A particularly insightful case study is the AS‑level Internet topology. The authors partition the ASes first by Regional Internet Registries (RIRs) and then by country/region, creating a two‑level hierarchy. Using UAC they compute intra‑RIR and inter‑RIR assortativity coefficients. Most RIRs are internally assortative, but ARIN and RIPE‑NCC display disassortative connections to other RIRs, reflecting their central role in the global Internet backbone. At the country level, most nations are internally assortative, while a few (US, CA, GB, EU, DE) tend to connect disassortatively with the rest of the world. The heat‑map of inter‑country assortativity reveals a clear diagonal of internal assortativity and off‑diagonal patches of disassortativity, highlighting geopolitical and infrastructural influences on connectivity.

Based on the joint distribution of global r (positive or negative) and the local statistic P(ρ_e>0) (greater or less than 50 %), the authors propose a four‑quadrant classification of networks:

1. Globally assortative, majority assortative edges.
2. Globally assortative, majority disassortative edges.
3. Globally disassortative, majority disassortative edges.
4. Globally disassortative, majority assortative edges.

This taxonomy provides a nuanced view of network mixing patterns and suggests that many real systems fall into the fourth quadrant—globally disassortative yet locally dominated by assortative edges—an observation that would be invisible without edge‑level analysis.

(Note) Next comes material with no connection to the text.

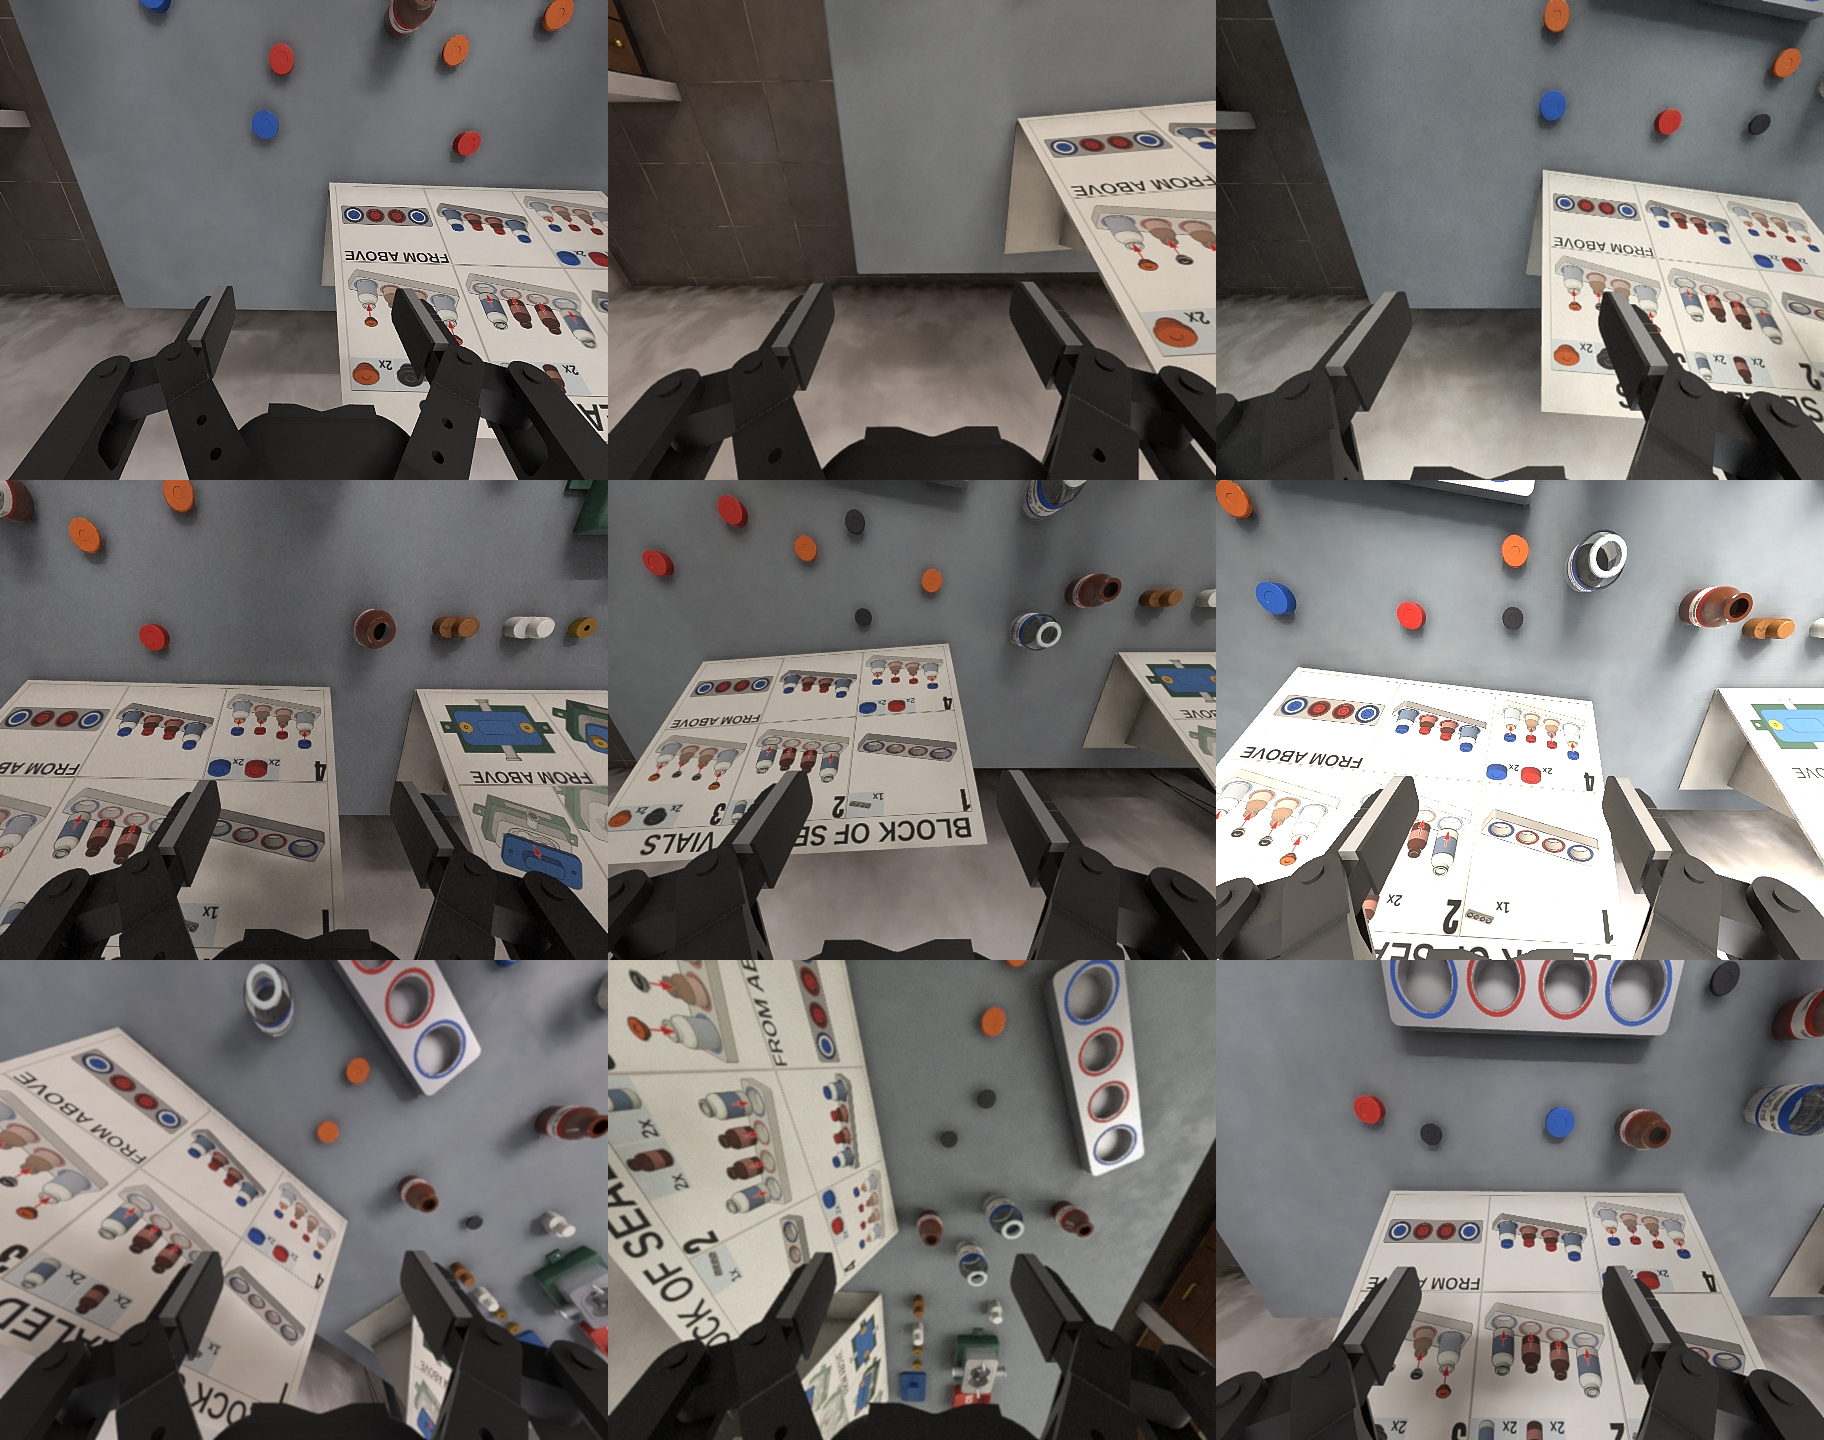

In summary, the paper introduces a mathematically sound, computationally straightforward extension of assortativity that operates at any desired scale. By attributing a clear, signed contribution to each edge, UAC enables researchers to dissect the structural drivers of global mixing patterns, to relate them to dynamical processes (e.g., epidemic spreading, robustness to attacks), and to uncover hidden hierarchical or geographic organization in complex networks. The extensive empirical validation across multiple domains demonstrates both the practicality and the explanatory power of the proposed measure.